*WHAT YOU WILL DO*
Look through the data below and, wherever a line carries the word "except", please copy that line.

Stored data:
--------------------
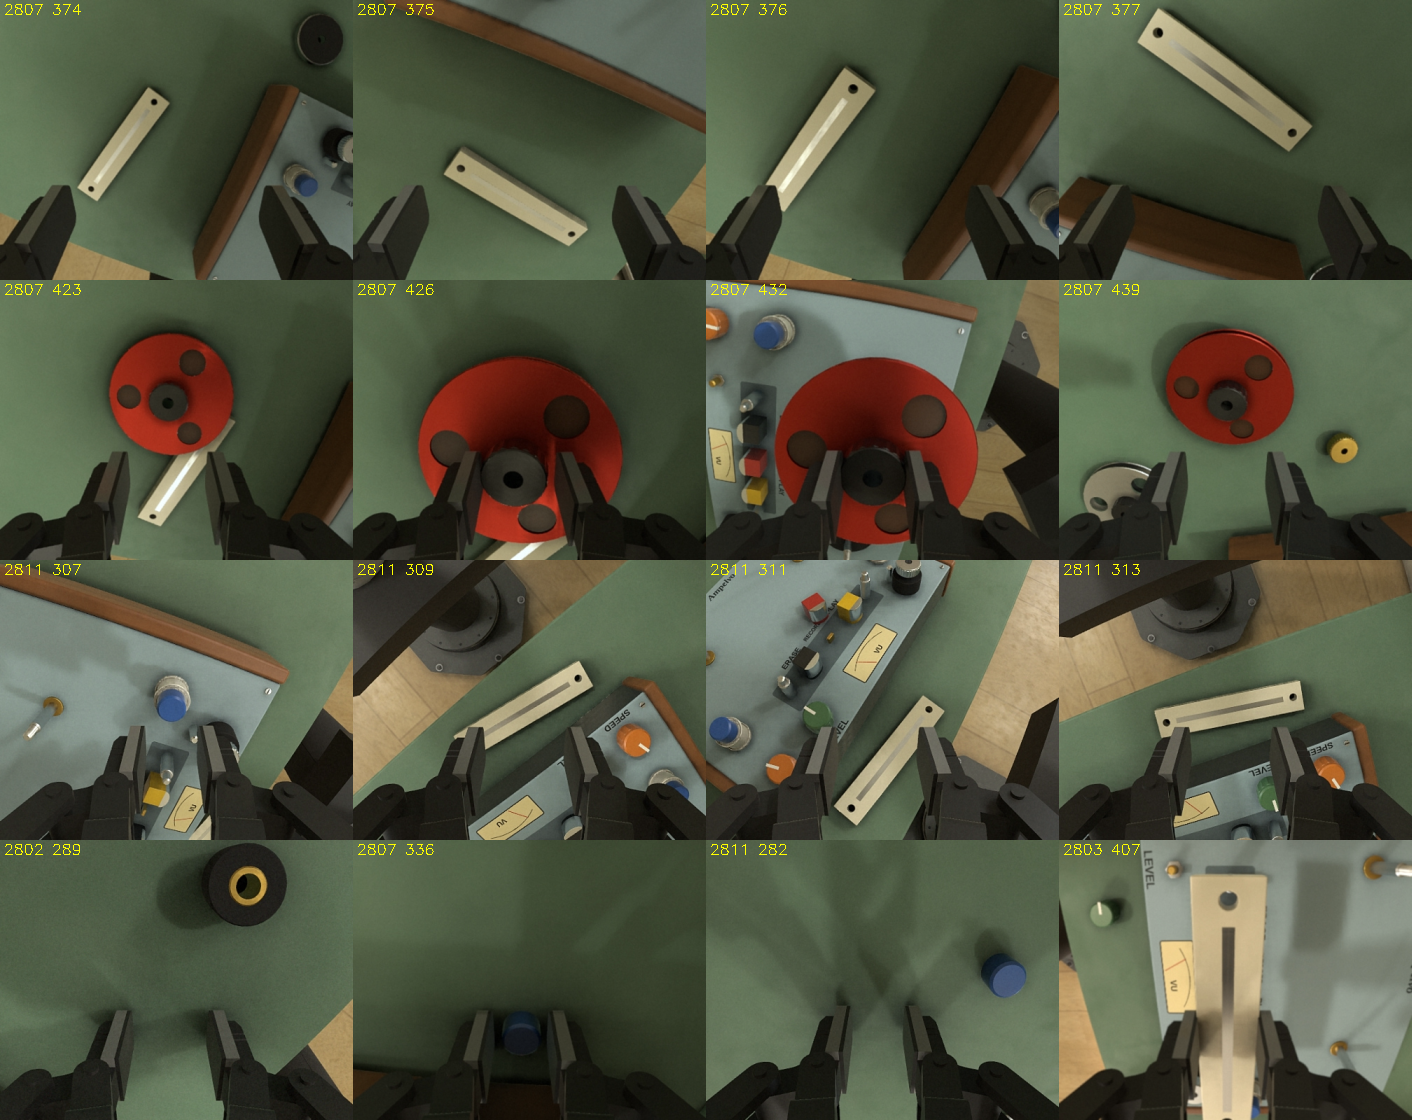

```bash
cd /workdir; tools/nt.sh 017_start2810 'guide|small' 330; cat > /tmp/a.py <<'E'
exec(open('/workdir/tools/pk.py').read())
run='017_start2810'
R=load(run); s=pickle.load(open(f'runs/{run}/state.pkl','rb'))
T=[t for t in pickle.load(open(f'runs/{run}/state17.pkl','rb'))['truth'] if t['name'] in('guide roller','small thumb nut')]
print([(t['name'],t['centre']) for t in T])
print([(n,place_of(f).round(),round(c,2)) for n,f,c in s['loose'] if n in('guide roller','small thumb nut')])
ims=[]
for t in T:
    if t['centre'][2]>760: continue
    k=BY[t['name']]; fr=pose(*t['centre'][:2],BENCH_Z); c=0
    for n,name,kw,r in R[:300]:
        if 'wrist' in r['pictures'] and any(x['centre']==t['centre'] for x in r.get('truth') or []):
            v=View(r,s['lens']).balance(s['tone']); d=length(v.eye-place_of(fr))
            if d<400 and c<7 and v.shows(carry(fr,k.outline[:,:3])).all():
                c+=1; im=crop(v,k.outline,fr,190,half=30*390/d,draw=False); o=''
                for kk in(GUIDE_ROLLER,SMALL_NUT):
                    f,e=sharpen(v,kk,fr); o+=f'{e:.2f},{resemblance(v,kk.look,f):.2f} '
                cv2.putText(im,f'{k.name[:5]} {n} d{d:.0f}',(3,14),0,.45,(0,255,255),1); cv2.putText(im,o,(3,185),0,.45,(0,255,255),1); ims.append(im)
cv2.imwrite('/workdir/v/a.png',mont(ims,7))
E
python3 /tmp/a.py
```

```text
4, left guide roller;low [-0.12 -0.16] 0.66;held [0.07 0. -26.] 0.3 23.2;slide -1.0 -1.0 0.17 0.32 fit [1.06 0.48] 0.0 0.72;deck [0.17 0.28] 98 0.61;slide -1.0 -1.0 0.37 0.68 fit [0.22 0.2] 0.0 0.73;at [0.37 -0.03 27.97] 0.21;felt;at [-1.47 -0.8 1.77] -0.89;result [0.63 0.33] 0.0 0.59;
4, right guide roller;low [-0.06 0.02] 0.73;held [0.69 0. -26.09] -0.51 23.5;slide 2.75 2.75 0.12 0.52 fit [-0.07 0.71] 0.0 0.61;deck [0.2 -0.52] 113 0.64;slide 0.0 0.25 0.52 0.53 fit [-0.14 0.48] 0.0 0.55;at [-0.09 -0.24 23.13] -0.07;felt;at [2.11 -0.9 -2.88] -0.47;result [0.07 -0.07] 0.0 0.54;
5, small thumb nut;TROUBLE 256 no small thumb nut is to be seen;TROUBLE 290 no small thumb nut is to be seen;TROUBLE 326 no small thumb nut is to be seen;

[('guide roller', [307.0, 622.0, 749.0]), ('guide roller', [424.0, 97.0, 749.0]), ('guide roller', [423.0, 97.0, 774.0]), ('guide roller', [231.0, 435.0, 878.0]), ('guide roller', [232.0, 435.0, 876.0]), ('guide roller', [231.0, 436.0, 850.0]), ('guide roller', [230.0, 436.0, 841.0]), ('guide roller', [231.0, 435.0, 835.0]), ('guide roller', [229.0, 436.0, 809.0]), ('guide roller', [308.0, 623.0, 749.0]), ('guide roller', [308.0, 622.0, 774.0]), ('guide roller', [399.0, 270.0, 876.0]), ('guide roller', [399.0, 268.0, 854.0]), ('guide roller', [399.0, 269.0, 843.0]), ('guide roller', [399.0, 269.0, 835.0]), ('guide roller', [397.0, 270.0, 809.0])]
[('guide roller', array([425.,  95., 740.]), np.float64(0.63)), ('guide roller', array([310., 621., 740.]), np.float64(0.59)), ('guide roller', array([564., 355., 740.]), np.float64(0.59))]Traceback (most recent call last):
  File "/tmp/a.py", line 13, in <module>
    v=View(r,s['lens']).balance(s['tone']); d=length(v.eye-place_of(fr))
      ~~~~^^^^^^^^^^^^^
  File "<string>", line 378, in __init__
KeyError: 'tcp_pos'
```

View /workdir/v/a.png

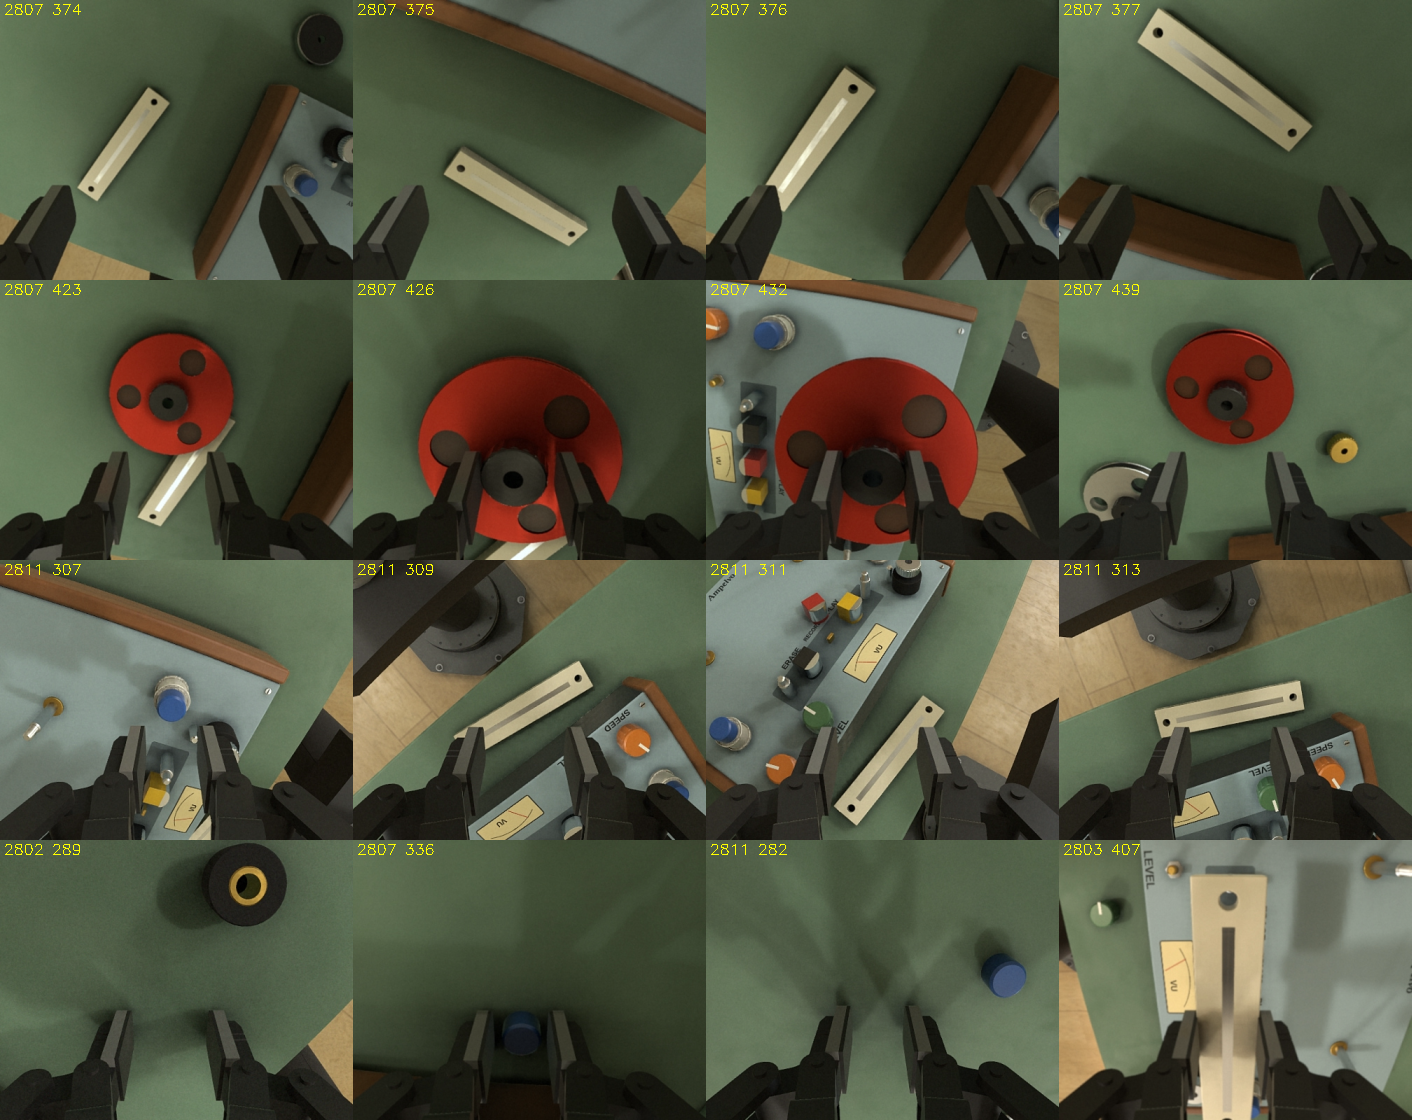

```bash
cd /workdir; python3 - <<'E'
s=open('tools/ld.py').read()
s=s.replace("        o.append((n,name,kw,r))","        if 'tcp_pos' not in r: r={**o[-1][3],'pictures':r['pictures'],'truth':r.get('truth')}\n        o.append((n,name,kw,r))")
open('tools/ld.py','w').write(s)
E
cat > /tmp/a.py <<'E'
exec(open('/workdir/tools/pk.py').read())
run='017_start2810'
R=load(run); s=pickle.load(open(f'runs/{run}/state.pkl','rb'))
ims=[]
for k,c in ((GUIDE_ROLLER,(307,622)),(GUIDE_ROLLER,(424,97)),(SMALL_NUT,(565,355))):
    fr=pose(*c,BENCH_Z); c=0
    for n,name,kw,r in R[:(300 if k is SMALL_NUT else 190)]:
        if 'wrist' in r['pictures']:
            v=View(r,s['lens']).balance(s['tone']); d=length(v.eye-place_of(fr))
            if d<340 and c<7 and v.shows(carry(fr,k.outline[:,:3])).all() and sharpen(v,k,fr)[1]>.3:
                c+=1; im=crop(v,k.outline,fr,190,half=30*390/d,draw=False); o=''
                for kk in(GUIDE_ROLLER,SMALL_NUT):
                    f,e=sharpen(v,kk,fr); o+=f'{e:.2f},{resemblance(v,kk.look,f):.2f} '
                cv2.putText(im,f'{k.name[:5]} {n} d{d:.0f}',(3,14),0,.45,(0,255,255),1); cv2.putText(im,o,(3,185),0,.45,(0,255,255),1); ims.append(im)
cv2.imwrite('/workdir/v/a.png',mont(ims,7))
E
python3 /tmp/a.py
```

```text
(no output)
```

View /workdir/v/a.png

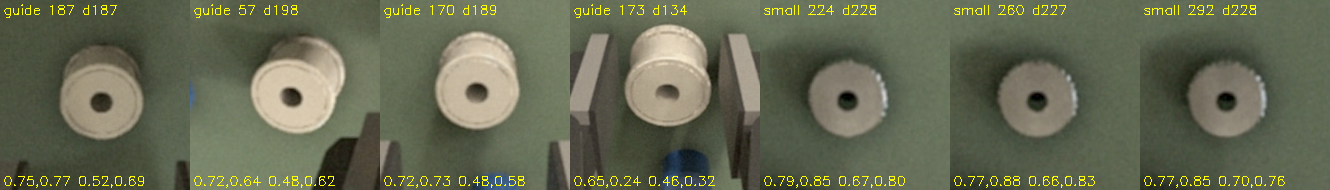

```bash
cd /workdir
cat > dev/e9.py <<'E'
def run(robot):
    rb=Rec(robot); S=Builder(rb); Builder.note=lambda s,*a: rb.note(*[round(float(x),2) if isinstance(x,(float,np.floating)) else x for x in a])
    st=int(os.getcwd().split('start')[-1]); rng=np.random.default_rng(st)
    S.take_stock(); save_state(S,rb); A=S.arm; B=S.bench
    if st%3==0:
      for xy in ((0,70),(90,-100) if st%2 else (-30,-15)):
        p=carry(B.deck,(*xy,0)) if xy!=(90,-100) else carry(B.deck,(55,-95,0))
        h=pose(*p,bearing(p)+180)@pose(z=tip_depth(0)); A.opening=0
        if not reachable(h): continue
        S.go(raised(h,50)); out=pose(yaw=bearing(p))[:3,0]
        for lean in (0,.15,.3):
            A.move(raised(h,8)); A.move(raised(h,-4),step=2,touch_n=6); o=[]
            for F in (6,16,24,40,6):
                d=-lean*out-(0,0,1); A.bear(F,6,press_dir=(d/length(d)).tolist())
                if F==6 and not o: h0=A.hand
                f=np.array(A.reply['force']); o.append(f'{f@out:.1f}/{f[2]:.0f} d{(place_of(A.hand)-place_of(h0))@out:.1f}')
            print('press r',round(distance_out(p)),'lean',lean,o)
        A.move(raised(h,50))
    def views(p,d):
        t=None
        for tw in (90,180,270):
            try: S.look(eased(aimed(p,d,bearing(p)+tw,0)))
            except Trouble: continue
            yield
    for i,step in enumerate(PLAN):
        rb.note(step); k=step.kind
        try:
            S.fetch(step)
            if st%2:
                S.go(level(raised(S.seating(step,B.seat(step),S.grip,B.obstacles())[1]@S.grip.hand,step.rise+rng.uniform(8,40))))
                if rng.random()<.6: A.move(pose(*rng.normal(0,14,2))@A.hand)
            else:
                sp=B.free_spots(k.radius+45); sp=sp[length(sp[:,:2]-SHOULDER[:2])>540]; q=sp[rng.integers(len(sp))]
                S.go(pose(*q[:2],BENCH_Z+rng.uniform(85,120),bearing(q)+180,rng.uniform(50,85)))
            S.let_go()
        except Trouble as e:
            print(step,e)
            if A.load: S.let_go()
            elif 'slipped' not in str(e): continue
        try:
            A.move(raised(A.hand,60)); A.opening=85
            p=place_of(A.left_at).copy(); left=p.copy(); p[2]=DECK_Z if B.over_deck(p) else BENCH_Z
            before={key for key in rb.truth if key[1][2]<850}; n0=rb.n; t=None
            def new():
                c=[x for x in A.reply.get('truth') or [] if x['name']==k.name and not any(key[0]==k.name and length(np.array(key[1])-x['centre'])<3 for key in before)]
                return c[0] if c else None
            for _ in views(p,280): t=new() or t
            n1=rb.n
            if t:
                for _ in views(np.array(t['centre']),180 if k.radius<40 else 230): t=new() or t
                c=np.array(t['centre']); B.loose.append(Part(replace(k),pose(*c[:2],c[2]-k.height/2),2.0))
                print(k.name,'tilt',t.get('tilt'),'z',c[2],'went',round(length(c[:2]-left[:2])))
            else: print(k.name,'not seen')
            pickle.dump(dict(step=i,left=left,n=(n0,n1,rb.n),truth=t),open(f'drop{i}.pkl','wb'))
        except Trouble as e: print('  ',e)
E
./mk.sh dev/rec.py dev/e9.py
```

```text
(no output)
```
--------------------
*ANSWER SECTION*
            except Trouble: continue
        except Trouble as e:
        except Trouble as e: print('  ',e)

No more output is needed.